Gondek’s dream is that Watson could somehow help doctors and patients get a better context on their healthcare — and help financial service customers get the same kind of weighted context on their investments. “What if something like Watson could get you more involved with your health?”
Emergency Medicine Resident Physician Iltifat Husain believes that Watson could never replace a doctor, but he says that it could be turned into a useful medical triage system, where patients tell Watson their symptoms and it figures out whether they need to come into the hospital for treatment.
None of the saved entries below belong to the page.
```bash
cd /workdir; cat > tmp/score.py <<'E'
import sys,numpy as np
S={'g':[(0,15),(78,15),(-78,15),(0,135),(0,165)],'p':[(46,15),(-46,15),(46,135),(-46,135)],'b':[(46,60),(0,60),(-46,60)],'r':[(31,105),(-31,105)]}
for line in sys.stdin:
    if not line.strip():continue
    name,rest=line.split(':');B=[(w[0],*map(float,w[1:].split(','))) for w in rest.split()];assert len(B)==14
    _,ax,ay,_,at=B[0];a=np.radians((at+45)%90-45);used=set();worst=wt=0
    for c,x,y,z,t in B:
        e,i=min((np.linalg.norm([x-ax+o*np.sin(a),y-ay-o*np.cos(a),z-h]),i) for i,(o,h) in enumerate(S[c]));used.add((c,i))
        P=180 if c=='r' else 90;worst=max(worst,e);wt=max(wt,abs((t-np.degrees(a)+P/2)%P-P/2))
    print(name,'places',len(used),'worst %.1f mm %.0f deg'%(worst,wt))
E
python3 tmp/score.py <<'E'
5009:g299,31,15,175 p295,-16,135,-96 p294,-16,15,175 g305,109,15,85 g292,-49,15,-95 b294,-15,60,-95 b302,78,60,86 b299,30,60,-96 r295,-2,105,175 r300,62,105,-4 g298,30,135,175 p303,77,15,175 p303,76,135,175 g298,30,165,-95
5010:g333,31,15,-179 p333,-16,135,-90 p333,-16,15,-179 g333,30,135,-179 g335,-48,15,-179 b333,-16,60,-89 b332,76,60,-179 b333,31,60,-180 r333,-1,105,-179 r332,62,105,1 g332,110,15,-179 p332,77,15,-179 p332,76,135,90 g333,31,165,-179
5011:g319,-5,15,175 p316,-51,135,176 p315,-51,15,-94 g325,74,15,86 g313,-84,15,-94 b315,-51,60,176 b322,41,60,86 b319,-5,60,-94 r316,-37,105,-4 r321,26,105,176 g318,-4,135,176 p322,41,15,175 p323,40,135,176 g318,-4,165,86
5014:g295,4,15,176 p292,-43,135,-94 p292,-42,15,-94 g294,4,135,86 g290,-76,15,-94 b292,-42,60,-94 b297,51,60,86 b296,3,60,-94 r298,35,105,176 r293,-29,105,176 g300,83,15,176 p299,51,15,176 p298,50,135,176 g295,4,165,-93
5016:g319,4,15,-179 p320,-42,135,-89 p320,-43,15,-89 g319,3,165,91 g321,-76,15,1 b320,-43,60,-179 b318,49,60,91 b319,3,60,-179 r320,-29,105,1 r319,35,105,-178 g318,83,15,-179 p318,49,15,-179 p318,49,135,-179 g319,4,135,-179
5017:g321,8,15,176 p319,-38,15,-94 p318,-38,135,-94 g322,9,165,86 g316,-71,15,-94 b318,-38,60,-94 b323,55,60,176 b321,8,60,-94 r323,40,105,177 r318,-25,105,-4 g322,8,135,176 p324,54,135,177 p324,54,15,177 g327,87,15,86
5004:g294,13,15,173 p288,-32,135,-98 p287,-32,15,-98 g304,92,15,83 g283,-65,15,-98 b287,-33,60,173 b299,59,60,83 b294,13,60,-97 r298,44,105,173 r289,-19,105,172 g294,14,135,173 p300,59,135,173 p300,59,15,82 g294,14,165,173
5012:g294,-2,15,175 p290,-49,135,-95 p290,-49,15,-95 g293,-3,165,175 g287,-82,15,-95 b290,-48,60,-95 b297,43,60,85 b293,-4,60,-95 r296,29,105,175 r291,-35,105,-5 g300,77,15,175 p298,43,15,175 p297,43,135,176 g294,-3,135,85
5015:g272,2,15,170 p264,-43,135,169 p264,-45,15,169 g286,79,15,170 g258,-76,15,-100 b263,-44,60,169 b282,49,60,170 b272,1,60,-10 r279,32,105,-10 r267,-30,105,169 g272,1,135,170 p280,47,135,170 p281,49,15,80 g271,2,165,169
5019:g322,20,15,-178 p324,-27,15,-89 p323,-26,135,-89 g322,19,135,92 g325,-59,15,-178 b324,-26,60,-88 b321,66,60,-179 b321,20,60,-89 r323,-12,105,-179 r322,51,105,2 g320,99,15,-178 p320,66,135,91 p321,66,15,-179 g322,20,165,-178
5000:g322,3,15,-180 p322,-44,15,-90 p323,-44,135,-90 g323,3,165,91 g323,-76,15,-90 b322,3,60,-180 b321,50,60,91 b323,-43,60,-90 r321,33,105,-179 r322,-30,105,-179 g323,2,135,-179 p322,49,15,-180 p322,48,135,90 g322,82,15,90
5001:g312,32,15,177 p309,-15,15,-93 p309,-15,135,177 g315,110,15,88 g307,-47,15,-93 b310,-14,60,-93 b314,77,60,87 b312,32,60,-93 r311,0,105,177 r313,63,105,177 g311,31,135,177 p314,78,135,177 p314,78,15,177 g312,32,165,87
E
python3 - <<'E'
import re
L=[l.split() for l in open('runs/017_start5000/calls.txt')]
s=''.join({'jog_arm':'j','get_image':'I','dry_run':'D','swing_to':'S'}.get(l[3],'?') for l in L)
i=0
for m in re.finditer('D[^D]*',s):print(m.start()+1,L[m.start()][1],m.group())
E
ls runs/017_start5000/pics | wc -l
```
There’s a lot that Watson isn’t going to be able to do, no matter how hard it crams, says Husain, who works at the Wake Forest University School of Medicine in Winston-Salem, North Carolina. He’s taking about the very human act of getting a read on a patient: How does their voice change when describing symptoms? How do they sit? What do their eyes say? “One of the first things I learned about medicine once I actually started practicing as a physician was medical texts only provide you with 50 percent of the education you need,” he says. “The rest you learn on the job.”
WellPoint says its medical learning application is still a year away. In the meantime, Gondek and the IBM researchers are putting Watson through its own machine learning bootcamp.
“It’s a little like sending Watson to medical school. We don’t just push a button and instantly Watson can offer medical advice,” Gondek says. “We need experts to show us what’s important in the domain. We need experts to come up with test scenarios that Watson can learn from.”